De igual forma, Magdalena sostuvo anima­da correspondencia con Tomás Estrada Palma, quien a la muerte del Apóstol fue designado delegado del Partido Revolucionario Cubano (PRC). Varios altos oficiales del Ejército Liberta­dor se escribieron con ella para solicitar o agra­decer su valiosa ayuda o para valorar sus servi­cios —como puede apreciarse en las palabras del mayor general Pedro Díaz, jefe del 6.º cuerpo, ci­tadas al inicio de este trabajo— o las del mayor general José Mayía Rodríguez Rodríguez, jefe del Departamento Occidental, en misiva de febrero del propio año: “Estimo cada vez más valiosa la cooperación de usted a nuestra causa común.

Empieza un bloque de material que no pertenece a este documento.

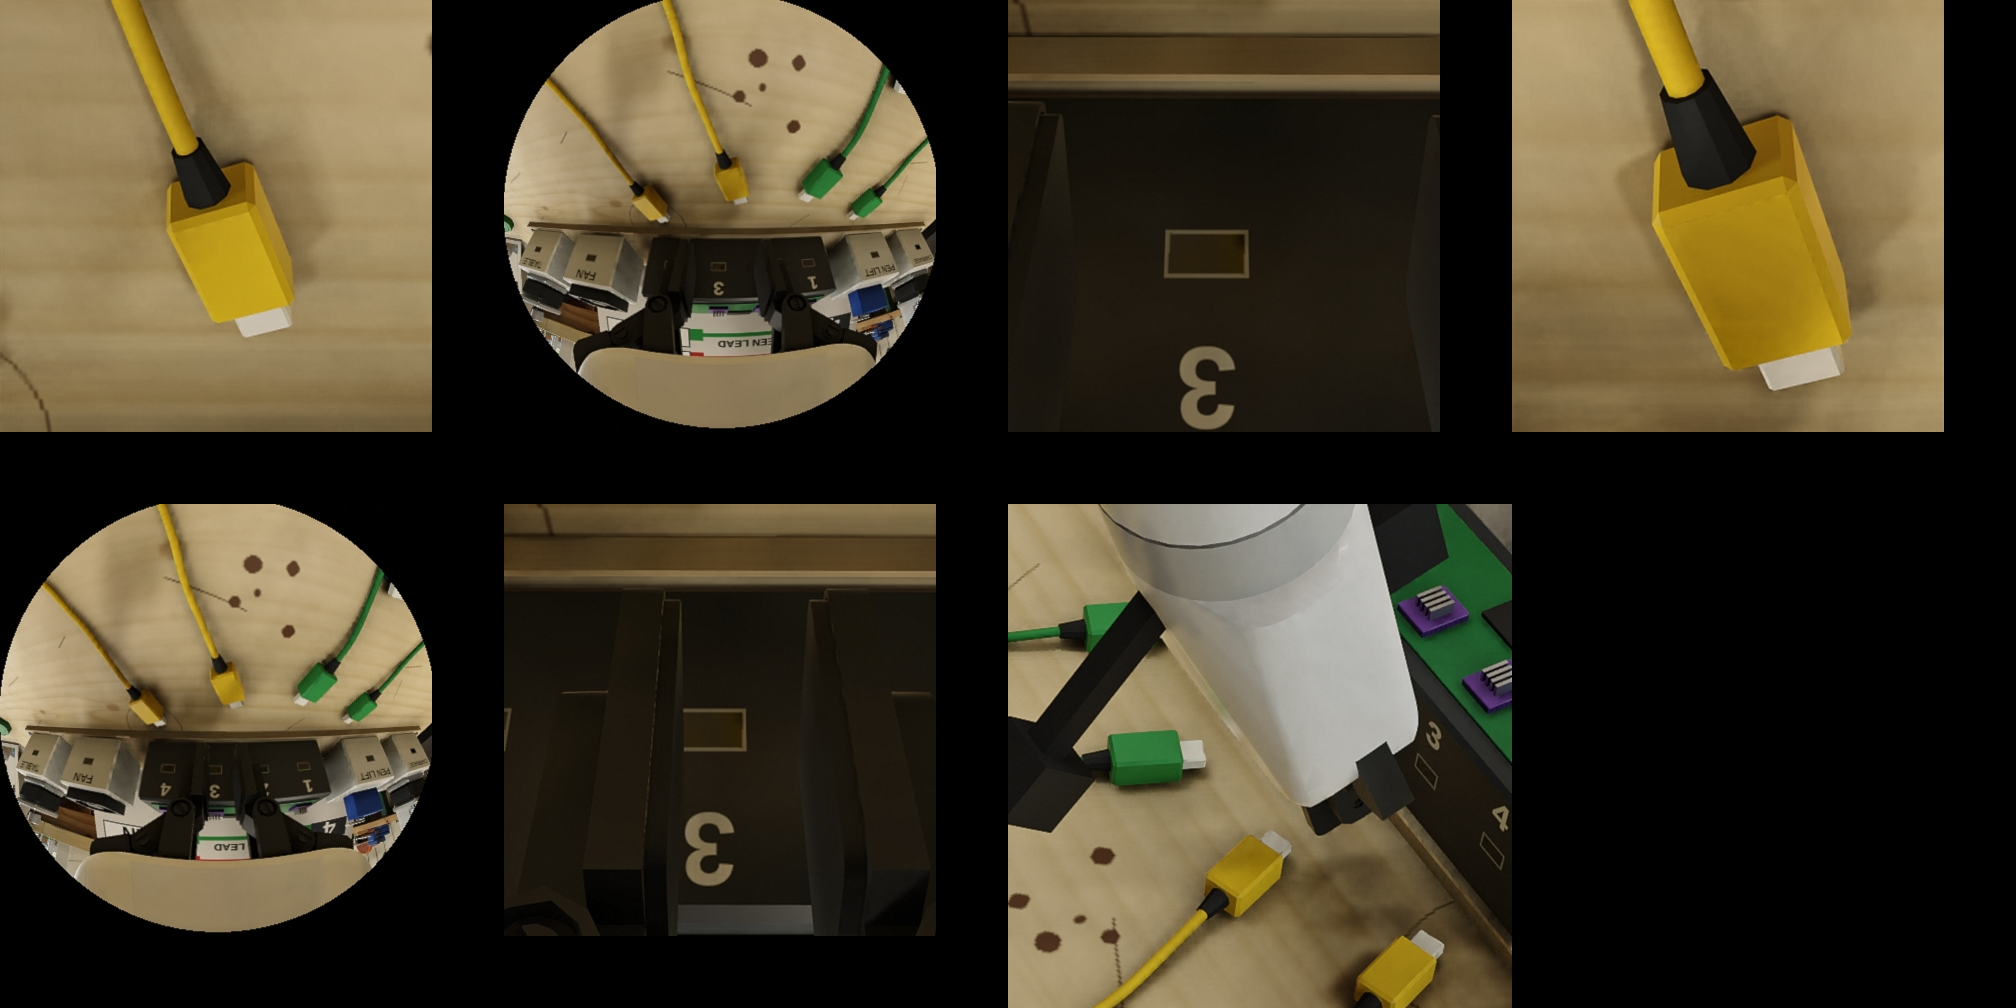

Si hubieran abundado patriotas de las condiciones suyas, de seguro que ya sería nuestra Cuba inde­pendiente”. De igual modo, el también general Alberto Nodarse Bacallao, jefe de la brigada Sur de La Habana, el 18 de octubre de 1897, le escri­bió: “Confirmo, una vez más, el elevado concep­to que tengo formado de sus elevadas dotes de patriota de corazón […]”.

Su entrega a la causa la obligó a cambiar de domicilio en varias ocasiones para evadir a ene­migos y espías al servicio del colonialismo. No obstante, como ya se ha dicho, su actividad fue delatada y Magdalena apresada en la Casa de Recogidas, donde su inacabable espíritu de justi­cia la llevó a asumir con energía la defensa de las maltratadas prisioneras.

Al finalizar la guerra conoció a Máximo Gó­mez Báez, cuyo nombre, como el del prócer mexicano Benito Juárez, había combinado para formar dos de sus seudónimos más conocidos. Con el Generalísimo compartió una entraña­ble amistad, basada en su común amor a Cuba y en las decepciones que el final de la guerra y el advenimiento de la república les causaron. También estrechó lazos de amistad con María Cabrales, viuda de Maceo.

Durante la ocupación norteamericana, colabo­ró en la organización de la futura vida republica­na y, a partir de la frustración que le produjeron los primeros años de gobierno cubano, tomó la pluma para reiniciar el combate y se convirtió en sagaz periodista. Durante varios años escribió para reconocidos medios de prensa de la capital y la provincia.

La vida de Magdalena Peñarredonda Dolley es uno de los más elocuentes ejemplos de la en­trega de la mujer a la causa de la libertad y la prosperidad patrias.